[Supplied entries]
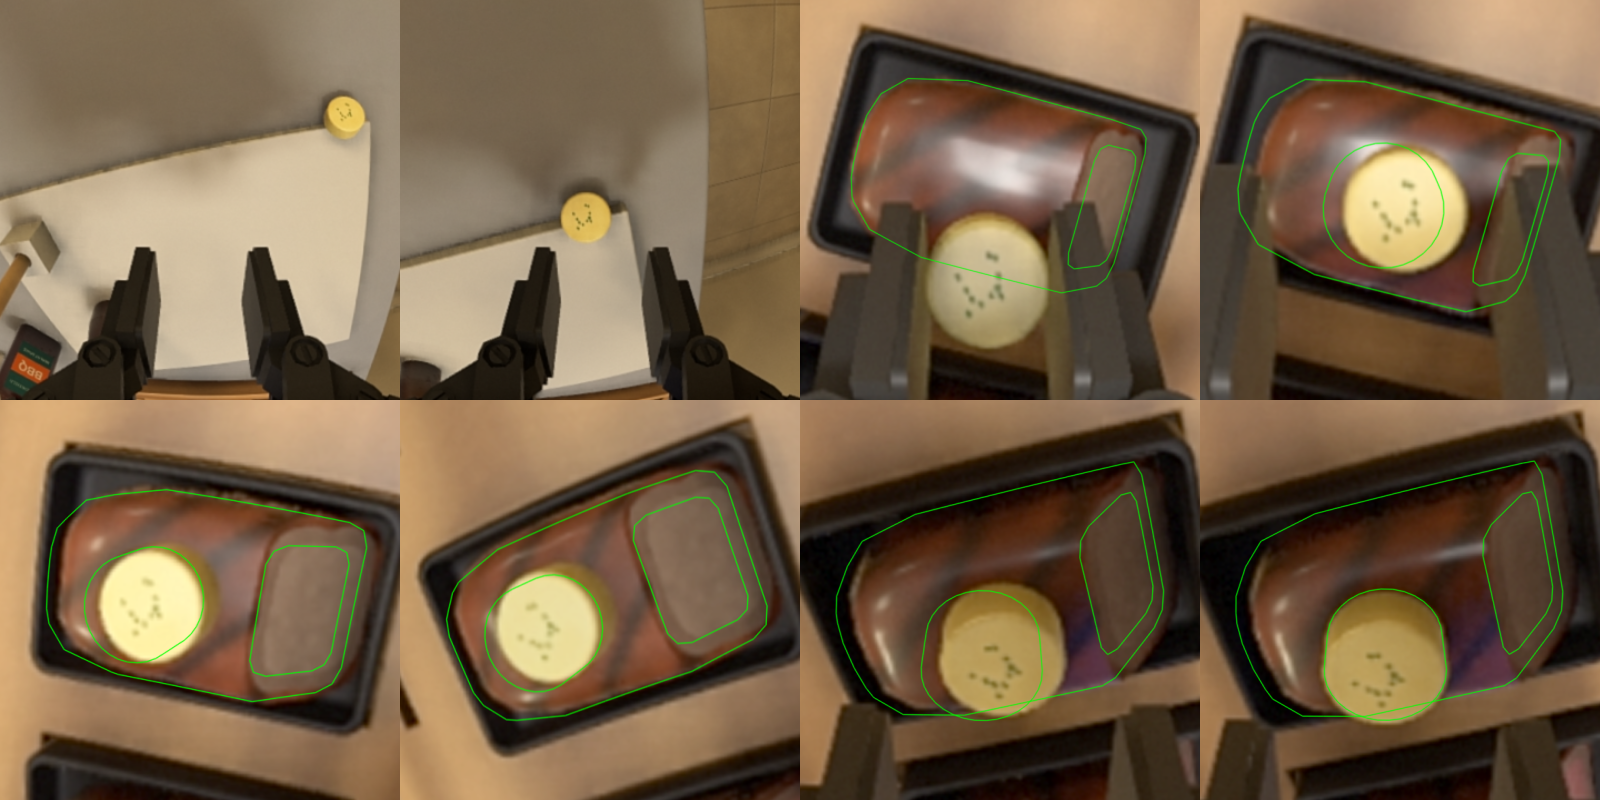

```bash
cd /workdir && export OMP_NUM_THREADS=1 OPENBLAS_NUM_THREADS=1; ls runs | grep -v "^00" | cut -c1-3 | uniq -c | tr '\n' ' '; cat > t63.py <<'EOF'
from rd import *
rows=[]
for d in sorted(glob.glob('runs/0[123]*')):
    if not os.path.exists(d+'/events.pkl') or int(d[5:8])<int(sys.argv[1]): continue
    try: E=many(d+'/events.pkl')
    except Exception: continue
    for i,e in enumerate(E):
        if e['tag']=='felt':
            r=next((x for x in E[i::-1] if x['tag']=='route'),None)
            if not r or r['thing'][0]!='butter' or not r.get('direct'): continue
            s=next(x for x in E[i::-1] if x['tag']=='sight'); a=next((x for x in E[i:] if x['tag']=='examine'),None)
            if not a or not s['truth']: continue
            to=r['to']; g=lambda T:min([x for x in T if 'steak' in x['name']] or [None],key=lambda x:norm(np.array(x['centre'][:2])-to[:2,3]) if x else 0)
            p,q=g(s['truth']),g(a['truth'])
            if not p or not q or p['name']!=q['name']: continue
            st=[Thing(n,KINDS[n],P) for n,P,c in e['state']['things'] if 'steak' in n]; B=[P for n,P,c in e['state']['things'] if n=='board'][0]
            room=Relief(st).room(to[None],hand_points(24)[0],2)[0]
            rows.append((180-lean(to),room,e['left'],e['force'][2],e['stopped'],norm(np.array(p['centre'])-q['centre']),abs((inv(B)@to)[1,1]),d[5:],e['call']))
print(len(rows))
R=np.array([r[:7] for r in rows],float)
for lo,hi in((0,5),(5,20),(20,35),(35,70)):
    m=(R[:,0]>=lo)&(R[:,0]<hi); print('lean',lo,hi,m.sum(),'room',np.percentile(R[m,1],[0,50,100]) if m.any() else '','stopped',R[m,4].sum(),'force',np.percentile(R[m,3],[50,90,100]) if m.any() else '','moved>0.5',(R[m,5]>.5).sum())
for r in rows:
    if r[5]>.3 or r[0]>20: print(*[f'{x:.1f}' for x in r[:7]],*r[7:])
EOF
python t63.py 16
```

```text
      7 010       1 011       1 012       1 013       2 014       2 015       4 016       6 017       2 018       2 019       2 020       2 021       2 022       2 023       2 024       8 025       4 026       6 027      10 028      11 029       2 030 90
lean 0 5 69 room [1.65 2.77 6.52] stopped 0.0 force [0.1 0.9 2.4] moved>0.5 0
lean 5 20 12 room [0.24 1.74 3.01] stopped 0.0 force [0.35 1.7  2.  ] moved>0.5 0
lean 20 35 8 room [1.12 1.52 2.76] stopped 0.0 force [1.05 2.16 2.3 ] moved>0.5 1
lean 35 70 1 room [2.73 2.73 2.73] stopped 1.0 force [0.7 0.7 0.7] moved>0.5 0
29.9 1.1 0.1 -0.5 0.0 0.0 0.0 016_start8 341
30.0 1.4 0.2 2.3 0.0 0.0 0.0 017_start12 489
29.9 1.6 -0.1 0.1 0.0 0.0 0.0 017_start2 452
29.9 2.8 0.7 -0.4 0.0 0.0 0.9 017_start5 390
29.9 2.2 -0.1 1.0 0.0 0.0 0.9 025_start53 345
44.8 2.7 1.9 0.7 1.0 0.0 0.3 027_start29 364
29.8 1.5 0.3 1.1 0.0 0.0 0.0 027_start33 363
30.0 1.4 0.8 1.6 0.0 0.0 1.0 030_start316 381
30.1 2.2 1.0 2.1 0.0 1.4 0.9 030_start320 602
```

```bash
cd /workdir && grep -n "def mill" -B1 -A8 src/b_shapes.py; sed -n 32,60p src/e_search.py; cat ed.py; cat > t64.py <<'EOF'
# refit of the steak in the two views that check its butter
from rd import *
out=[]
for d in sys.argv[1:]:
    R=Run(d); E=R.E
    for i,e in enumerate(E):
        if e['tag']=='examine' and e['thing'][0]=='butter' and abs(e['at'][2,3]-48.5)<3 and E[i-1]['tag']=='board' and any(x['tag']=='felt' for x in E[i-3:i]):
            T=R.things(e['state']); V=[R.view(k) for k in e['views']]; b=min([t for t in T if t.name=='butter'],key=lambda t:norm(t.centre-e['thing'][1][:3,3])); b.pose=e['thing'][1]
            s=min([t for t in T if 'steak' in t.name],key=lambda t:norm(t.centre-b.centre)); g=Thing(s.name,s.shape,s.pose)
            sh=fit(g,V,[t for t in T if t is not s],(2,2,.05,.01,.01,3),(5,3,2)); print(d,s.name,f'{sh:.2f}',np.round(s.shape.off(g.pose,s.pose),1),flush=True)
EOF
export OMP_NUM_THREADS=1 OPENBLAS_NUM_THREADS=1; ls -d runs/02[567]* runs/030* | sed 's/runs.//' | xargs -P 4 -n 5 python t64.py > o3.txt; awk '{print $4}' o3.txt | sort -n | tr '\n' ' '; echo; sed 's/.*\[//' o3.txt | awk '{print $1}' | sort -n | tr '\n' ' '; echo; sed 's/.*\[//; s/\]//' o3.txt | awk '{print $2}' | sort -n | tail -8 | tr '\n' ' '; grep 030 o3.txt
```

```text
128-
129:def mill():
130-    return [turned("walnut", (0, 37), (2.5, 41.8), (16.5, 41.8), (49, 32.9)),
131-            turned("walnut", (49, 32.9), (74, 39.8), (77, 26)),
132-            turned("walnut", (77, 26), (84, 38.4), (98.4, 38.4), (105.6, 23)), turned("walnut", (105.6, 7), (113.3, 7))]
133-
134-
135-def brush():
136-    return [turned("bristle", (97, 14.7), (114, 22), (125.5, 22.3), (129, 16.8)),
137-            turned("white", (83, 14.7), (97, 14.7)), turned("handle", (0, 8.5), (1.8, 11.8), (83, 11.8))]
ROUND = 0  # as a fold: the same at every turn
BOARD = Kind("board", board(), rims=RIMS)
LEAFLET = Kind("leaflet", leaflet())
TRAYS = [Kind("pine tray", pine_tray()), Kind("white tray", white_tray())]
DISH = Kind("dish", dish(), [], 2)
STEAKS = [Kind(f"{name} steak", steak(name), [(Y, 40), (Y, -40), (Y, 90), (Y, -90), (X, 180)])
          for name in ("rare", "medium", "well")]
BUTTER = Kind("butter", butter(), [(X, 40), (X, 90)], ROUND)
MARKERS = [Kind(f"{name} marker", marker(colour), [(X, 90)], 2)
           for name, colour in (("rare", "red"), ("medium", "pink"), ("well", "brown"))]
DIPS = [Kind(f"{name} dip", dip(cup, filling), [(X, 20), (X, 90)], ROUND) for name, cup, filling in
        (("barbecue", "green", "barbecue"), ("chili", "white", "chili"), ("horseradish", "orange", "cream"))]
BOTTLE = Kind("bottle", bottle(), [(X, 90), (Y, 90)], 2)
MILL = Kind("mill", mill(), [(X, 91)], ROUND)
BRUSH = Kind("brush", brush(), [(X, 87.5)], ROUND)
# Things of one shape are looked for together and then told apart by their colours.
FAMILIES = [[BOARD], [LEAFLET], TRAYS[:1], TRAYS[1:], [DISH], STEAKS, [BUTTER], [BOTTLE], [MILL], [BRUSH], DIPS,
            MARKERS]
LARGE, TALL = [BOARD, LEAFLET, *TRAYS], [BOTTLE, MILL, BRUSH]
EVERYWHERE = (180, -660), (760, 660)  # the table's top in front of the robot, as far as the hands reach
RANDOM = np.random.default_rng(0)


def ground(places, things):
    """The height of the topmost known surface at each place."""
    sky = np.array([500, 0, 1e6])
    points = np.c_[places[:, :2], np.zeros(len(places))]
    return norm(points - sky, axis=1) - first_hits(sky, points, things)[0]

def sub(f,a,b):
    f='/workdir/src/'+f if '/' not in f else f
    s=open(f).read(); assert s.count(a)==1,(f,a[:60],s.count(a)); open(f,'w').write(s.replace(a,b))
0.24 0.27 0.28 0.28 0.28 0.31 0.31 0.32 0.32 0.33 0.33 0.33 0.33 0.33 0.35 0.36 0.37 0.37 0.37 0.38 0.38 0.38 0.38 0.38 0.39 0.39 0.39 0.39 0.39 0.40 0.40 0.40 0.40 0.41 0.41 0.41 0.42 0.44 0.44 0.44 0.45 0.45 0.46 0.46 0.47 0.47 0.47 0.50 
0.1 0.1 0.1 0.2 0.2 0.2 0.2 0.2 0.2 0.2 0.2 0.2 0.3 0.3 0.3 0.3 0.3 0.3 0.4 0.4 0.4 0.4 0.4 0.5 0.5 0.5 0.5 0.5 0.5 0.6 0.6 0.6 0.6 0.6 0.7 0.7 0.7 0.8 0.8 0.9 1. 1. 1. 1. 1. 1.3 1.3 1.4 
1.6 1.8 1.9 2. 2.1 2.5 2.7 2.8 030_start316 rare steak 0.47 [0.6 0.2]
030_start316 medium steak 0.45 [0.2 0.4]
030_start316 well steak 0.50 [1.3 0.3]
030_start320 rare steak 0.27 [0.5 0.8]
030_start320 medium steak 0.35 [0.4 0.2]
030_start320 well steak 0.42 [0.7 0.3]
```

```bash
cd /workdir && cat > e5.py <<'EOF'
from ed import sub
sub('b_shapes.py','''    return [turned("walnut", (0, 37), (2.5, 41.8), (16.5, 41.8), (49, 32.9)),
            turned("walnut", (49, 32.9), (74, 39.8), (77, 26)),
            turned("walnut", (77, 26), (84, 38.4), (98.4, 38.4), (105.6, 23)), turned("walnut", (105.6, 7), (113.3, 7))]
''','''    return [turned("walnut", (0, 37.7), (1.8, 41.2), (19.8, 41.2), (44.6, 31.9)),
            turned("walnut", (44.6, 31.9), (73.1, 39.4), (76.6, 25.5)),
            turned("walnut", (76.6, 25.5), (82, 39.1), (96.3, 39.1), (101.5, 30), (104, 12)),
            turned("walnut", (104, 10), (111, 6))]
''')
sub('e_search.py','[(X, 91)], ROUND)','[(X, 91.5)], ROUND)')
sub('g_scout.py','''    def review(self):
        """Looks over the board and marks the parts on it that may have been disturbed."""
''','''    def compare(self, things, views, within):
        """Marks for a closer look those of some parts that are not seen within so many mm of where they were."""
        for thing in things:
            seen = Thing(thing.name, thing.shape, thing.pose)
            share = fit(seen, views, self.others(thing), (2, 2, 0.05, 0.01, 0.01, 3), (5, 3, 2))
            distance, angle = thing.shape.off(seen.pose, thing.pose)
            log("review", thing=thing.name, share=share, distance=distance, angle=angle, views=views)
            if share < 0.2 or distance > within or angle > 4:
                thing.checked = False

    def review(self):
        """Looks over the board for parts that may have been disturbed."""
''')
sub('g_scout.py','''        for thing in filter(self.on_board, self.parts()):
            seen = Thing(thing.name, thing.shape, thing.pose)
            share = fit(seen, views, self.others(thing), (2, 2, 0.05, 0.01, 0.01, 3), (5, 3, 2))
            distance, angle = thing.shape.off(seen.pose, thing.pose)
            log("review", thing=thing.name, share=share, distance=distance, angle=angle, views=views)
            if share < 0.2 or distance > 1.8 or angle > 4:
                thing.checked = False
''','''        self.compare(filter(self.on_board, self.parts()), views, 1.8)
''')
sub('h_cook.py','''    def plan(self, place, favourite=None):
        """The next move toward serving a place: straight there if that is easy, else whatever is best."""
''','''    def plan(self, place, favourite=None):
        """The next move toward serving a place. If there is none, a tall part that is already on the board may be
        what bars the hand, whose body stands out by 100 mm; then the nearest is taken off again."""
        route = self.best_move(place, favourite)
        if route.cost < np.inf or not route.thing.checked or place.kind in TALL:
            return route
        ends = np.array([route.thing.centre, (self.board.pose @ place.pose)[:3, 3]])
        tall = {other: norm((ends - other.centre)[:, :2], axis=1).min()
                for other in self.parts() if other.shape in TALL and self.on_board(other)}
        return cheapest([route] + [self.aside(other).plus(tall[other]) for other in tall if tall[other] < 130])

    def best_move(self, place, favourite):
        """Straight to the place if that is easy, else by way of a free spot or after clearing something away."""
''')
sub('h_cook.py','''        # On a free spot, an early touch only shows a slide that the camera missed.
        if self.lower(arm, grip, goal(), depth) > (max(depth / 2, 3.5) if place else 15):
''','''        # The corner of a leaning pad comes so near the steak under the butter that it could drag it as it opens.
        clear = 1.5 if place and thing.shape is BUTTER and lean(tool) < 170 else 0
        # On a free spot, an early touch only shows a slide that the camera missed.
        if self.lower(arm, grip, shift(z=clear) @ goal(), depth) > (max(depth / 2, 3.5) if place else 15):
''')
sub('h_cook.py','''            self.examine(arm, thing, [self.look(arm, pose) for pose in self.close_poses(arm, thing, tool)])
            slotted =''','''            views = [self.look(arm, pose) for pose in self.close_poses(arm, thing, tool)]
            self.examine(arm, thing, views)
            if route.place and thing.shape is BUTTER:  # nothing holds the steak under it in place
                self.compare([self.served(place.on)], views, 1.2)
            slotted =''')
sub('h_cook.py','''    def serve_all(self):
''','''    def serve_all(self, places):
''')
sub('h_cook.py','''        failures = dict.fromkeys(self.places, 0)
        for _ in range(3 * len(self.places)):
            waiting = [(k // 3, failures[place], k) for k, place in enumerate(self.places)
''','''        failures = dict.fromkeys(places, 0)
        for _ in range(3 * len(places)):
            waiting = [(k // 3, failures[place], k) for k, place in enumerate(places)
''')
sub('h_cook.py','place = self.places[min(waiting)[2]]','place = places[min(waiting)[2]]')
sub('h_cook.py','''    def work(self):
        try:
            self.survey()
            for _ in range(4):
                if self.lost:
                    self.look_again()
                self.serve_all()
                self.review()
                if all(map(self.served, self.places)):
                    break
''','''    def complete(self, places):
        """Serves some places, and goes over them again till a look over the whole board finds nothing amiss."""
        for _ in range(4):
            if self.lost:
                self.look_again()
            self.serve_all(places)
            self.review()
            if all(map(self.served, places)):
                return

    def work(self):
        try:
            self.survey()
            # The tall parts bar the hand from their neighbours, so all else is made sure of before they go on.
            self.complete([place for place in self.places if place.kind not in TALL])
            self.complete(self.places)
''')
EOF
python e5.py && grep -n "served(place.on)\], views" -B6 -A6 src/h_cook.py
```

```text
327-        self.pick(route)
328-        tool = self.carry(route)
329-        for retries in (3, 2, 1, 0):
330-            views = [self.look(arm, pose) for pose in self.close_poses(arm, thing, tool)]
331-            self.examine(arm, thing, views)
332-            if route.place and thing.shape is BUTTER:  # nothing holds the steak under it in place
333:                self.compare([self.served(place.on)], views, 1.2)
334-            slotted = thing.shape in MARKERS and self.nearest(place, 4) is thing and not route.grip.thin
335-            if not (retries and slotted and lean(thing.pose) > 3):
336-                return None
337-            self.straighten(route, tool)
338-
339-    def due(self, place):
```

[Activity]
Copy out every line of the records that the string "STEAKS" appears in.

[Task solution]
STEAKS = [Kind(f"{name} steak", steak(name), [(Y, 40), (Y, -40), (Y, 90), (Y, -90), (X, 180)])
FAMILIES = [[BOARD], [LEAFLET], TRAYS[:1], TRAYS[1:], [DISH], STEAKS, [BUTTER], [BOTTLE], [MILL], [BRUSH], DIPS,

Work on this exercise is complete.